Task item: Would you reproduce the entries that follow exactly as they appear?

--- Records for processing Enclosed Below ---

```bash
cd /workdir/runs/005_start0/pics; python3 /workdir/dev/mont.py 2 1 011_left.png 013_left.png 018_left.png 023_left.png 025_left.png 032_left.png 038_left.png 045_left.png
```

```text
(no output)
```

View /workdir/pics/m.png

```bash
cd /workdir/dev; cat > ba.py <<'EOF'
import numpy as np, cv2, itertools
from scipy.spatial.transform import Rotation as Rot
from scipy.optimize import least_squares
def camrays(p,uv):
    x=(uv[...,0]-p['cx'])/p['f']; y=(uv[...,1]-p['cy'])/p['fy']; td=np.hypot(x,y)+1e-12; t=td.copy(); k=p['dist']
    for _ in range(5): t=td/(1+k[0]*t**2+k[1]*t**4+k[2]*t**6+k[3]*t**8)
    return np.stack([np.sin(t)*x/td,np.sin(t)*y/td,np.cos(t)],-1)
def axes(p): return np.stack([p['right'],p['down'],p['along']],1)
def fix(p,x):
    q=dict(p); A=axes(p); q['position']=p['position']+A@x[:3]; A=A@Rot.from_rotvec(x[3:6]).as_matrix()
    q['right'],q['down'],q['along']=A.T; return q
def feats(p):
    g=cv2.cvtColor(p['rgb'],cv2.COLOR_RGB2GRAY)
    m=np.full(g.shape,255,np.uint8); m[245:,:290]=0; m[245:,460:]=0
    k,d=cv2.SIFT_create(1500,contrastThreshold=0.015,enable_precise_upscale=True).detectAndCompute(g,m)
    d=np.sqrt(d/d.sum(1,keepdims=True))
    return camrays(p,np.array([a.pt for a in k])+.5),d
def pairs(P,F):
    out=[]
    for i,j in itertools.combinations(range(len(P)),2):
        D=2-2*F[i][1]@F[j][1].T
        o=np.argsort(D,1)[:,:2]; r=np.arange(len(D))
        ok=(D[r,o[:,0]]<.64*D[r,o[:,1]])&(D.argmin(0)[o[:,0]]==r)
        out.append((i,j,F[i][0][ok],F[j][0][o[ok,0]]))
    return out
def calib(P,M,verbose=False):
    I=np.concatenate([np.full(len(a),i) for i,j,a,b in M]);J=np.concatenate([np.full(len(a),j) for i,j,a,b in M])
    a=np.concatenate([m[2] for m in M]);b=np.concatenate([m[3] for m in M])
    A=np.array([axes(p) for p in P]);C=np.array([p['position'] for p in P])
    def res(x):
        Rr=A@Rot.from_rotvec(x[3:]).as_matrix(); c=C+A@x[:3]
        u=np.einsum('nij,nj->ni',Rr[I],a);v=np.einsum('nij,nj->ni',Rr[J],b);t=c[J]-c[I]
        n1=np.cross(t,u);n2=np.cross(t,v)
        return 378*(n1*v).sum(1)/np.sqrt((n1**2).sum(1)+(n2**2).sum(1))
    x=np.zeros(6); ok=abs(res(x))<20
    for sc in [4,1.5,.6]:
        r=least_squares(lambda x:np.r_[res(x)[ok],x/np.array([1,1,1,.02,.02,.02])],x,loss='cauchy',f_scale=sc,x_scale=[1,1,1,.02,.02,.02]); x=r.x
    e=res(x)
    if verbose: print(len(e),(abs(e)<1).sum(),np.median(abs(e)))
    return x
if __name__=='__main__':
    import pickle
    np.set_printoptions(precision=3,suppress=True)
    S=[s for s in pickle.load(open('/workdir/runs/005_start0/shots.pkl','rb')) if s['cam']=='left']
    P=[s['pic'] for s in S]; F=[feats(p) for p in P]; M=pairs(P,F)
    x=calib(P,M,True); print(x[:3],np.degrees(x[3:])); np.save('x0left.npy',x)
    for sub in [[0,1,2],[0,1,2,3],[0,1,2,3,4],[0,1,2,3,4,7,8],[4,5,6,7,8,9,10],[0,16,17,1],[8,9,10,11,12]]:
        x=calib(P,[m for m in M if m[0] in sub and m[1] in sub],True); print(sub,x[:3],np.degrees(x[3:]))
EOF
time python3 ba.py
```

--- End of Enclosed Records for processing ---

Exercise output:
```bash
cd /workdir/runs/005_start0/pics; python3 /workdir/dev/mont.py 2 1 011_left.png 013_left.png 018_left.png 023_left.png 025_left.png 032_left.png 038_left.png 045_left.png
```

```text
(no output)
```

View /workdir/pics/m.png

```bash
cd /workdir/dev; cat > ba.py <<'EOF'
import numpy as np, cv2, itertools
from scipy.spatial.transform import Rotation as Rot
from scipy.optimize import least_squares
def camrays(p,uv):
    x=(uv[...,0]-p['cx'])/p['f']; y=(uv[...,1]-p['cy'])/p['fy']; td=np.hypot(x,y)+1e-12; t=td.copy(); k=p['dist']
    for _ in range(5): t=td/(1+k[0]*t**2+k[1]*t**4+k[2]*t**6+k[3]*t**8)
    return np.stack([np.sin(t)*x/td,np.sin(t)*y/td,np.cos(t)],-1)
def axes(p): return np.stack([p['right'],p['down'],p['along']],1)
def fix(p,x):
    q=dict(p); A=axes(p); q['position']=p['position']+A@x[:3]; A=A@Rot.from_rotvec(x[3:6]).as_matrix()
    q['right'],q['down'],q['along']=A.T; return q
def feats(p):
    g=cv2.cvtColor(p['rgb'],cv2.COLOR_RGB2GRAY)
    m=np.full(g.shape,255,np.uint8); m[245:,:290]=0; m[245:,460:]=0
    k,d=cv2.SIFT_create(1500,contrastThreshold=0.015,enable_precise_upscale=True).detectAndCompute(g,m)
    d=np.sqrt(d/d.sum(1,keepdims=True))
    return camrays(p,np.array([a.pt for a in k])+.5),d
def pairs(P,F):
    out=[]
    for i,j in itertools.combinations(range(len(P)),2):
        D=2-2*F[i][1]@F[j][1].T
        o=np.argsort(D,1)[:,:2]; r=np.arange(len(D))
        ok=(D[r,o[:,0]]<.64*D[r,o[:,1]])&(D.argmin(0)[o[:,0]]==r)
        out.append((i,j,F[i][0][ok],F[j][0][o[ok,0]]))
    return out
def calib(P,M,verbose=False):
    I=np.concatenate([np.full(len(a),i) for i,j,a,b in M]);J=np.concatenate([np.full(len(a),j) for i,j,a,b in M])
    a=np.concatenate([m[2] for m in M]);b=np.concatenate([m[3] for m in M])
    A=np.array([axes(p) for p in P]);C=np.array([p['position'] for p in P])
    def res(x):
        Rr=A@Rot.from_rotvec(x[3:]).as_matrix(); c=C+A@x[:3]
        u=np.einsum('nij,nj->ni',Rr[I],a);v=np.einsum('nij,nj->ni',Rr[J],b);t=c[J]-c[I]
        n1=np.cross(t,u);n2=np.cross(t,v)
        return 378*(n1*v).sum(1)/np.sqrt((n1**2).sum(1)+(n2**2).sum(1))
    x=np.zeros(6); ok=abs(res(x))<20
    for sc in [4,1.5,.6]:
        r=least_squares(lambda x:np.r_[res(x)[ok],x/np.array([1,1,1,.02,.02,.02])],x,loss='cauchy',f_scale=sc,x_scale=[1,1,1,.02,.02,.02]); x=r.x
    e=res(x)
    if verbose: print(len(e),(abs(e)<1).sum(),np.median(abs(e)))
    return x
if __name__=='__main__':
    import pickle
    np.set_printoptions(precision=3,suppress=True)
    S=[s for s in pickle.load(open('/workdir/runs/005_start0/shots.pkl','rb')) if s['cam']=='left']
    P=[s['pic'] for s in S]; F=[feats(p) for p in P]; M=pairs(P,F)
    x=calib(P,M,True); print(x[:3],np.degrees(x[3:])); np.save('x0left.npy',x)
    for sub in [[0,1,2],[0,1,2,3],[0,1,2,3,4],[0,1,2,3,4,7,8],[4,5,6,7,8,9,10],[0,16,17,1],[8,9,10,11,12]]:
        x=calib(P,[m for m in M if m[0] in sub and m[1] in sub],True); print(sub,x[:3],np.degrees(x[3:]))
EOF
time python3 ba.py
```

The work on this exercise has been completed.